| Literature DB >> 34336076 |
Stefania Tamburrini1, Marina Lugarà2, Pietro Paolo Saturnino1, Giovanni Ferrandino1, Pasquale Quassone3, Silvio Leboffe3, Giuseppe Sarti1, Concetta Rocco3, Claudio Panico4, Francesco Raffaele4, Teresa Cesarano4, Michele Iannuzzi5, Lucio Cagini4, Ines Marano1.
Abstract
Pleural empyema of extra pulmonary origin is uncommon and empyema secondary to a fistula between the urinary tract and thorax is extremely rare. We report a case of nephropleural fistula causing massive pleural empyema in a 64-year-old woman with a long history of urological problems, including nephrolitiasis and urinary tract infection. She was admitted with sepsis, fever, chills, tachypnea, productive cough and pyuria. At clinical examination, breath sounds were reduced over the left hemithorax. CT revealed a fistulous connection from the upper left calyceal group and the pleural space. Drainage of thoracic and perinephric collection was carried out, but nephrectomy and pleural decortication were required due to haemopurulent urine and decreased hemoglobin levels during the hospitalization. This case demonstrates the unusual and prolonged evolution of an obstructive hydroureteronephrosis complicated by pyonephrosis, culminating in retroperitoneal abscess that fistulized into the pleural space, leading to empyema.Entities:
Keywords: Abscess; Computed Tomography; Nephropleural fistula; Pleural empyema; Pyonephrosis; Thoracic empyema
Year: 2021 PMID: 34336076 PMCID: PMC8318834 DOI: 10.1016/j.radcr.2021.06.051
Source DB: PubMed Journal: Radiol Case Rep ISSN: 1930-0433
Fig. 1Axia CT image after intravenous contrast. (A) Pleural effusion on the right side. On the left hemithorax, a fluid density collection is detected within the pleural space with small air bubbles inside. The fluid collection forms an obtuse angle with the adjacent lung (*). The pleura is thickened, smooth and enhancing. At the margins of empyema, the pleura is dived into the parietal and the visceral layer (split pleural sign). (B) Dilated calicopelvic system of the left kidney with parietal thickening and inhomogeneous urine density. High density material is appreciable in the upper calyceal group. (C) On the upper pole of the left kidney adjacent to the dilated and inhomogeneous calicopelvic system, a semilunar fluid collection is appreciated adherent to Gerota's fascia. (D) Dilated left calicopelvic system with inhomogeneous high density content. Gerota's fascia is thickened (white arrow); perirenal fat is inhomogeneous. Lumboaortic nodes are detected (*).

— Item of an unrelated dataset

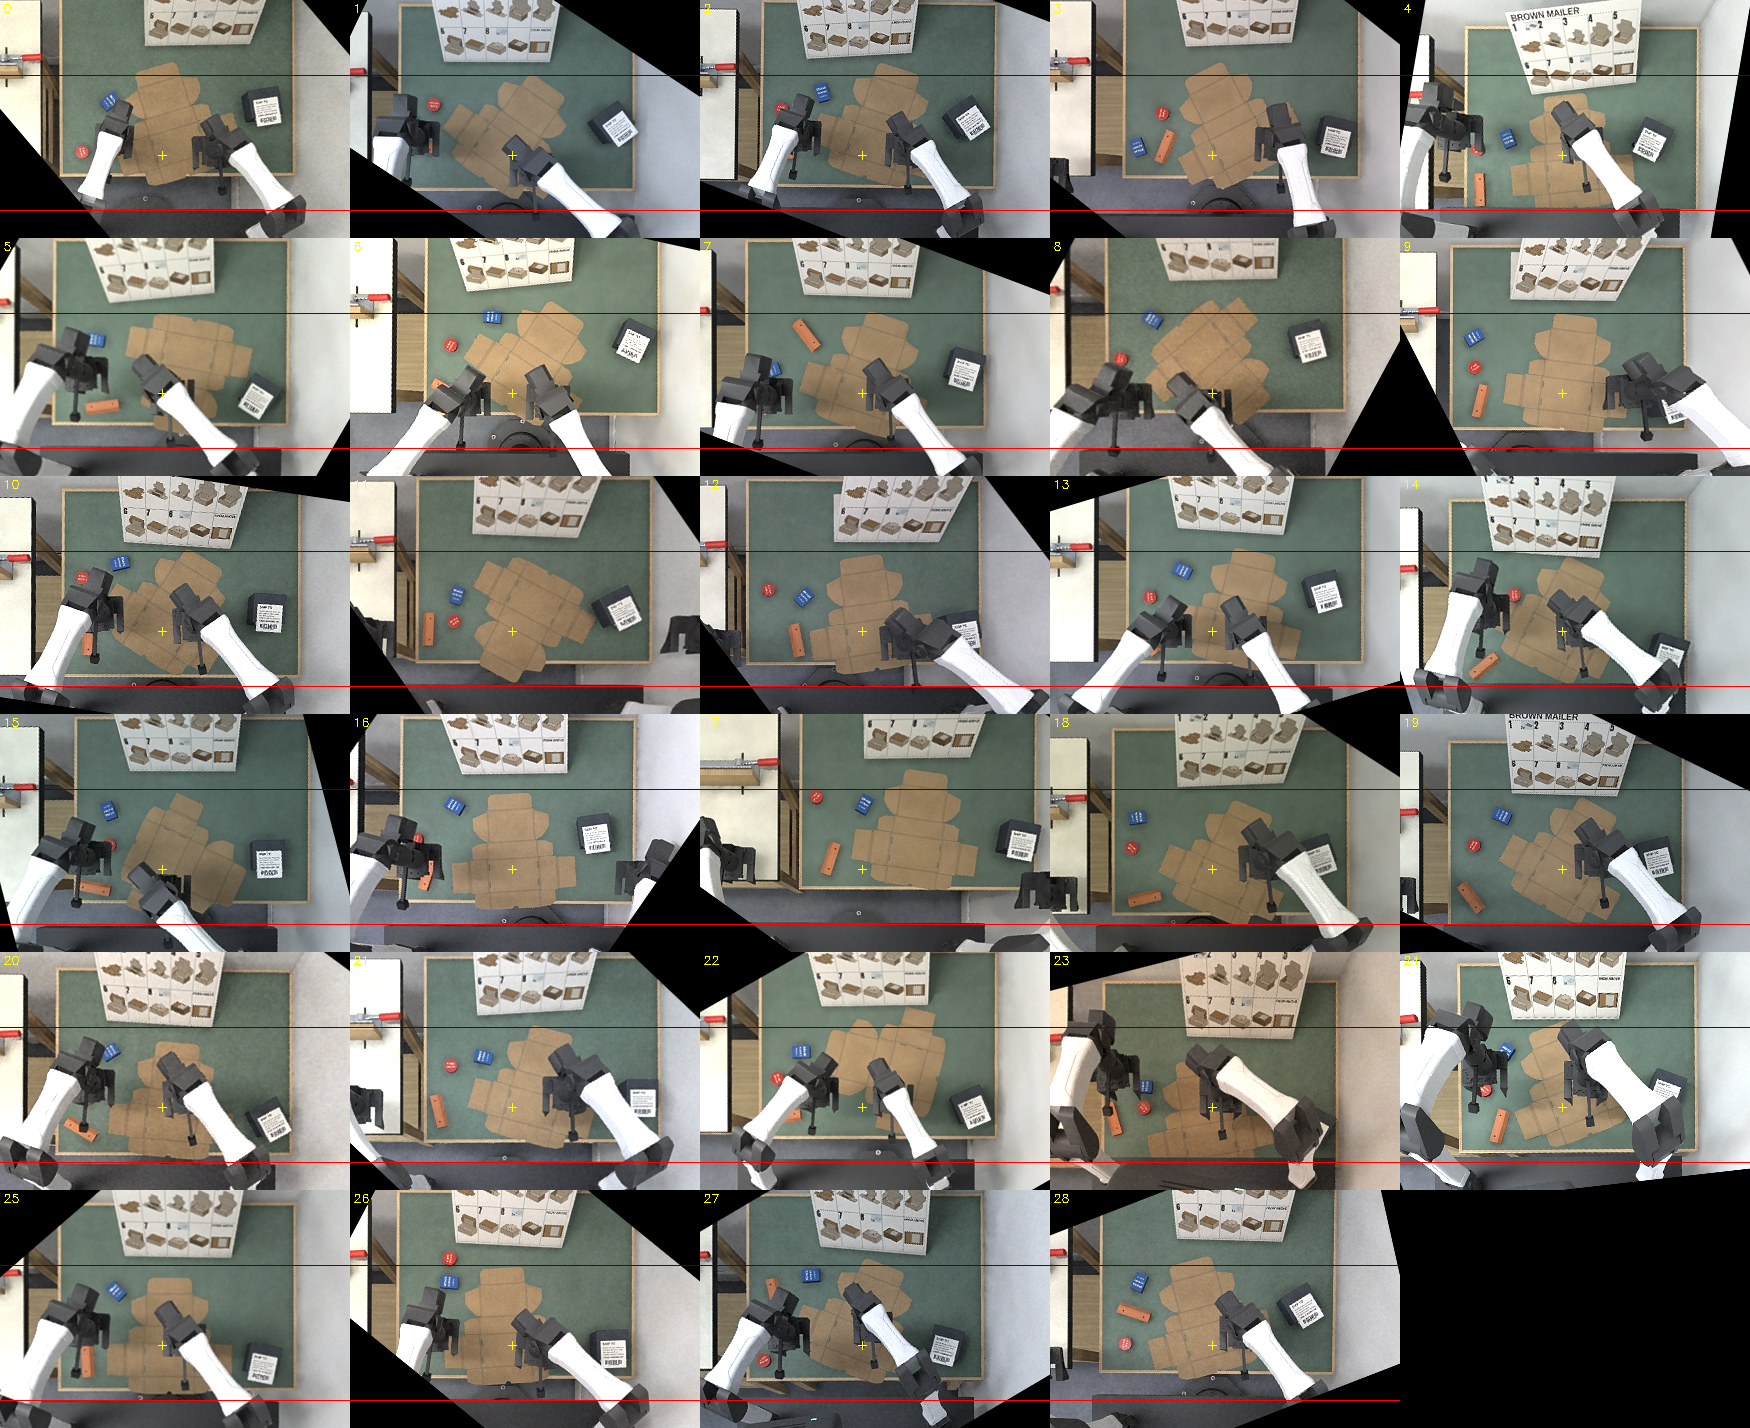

Fig. 2(A,B) MPR CT images after intravenous contrast. (A) Sagittal MPR image. The left kidney appeared enlarged with high grade of calicopelvic system dilatation, with parietal thickening and inhomogeneous high density urine. An abscess is appreciated posteriorly on the upper pole of the left kidney. The abscess continues with a fistulous connection that goes through the diaphragm into the pleural empyema. (B) Parasagittal MPR image. The fistulous connection between the perineal abscess and pleural empyema is clearly appreciable.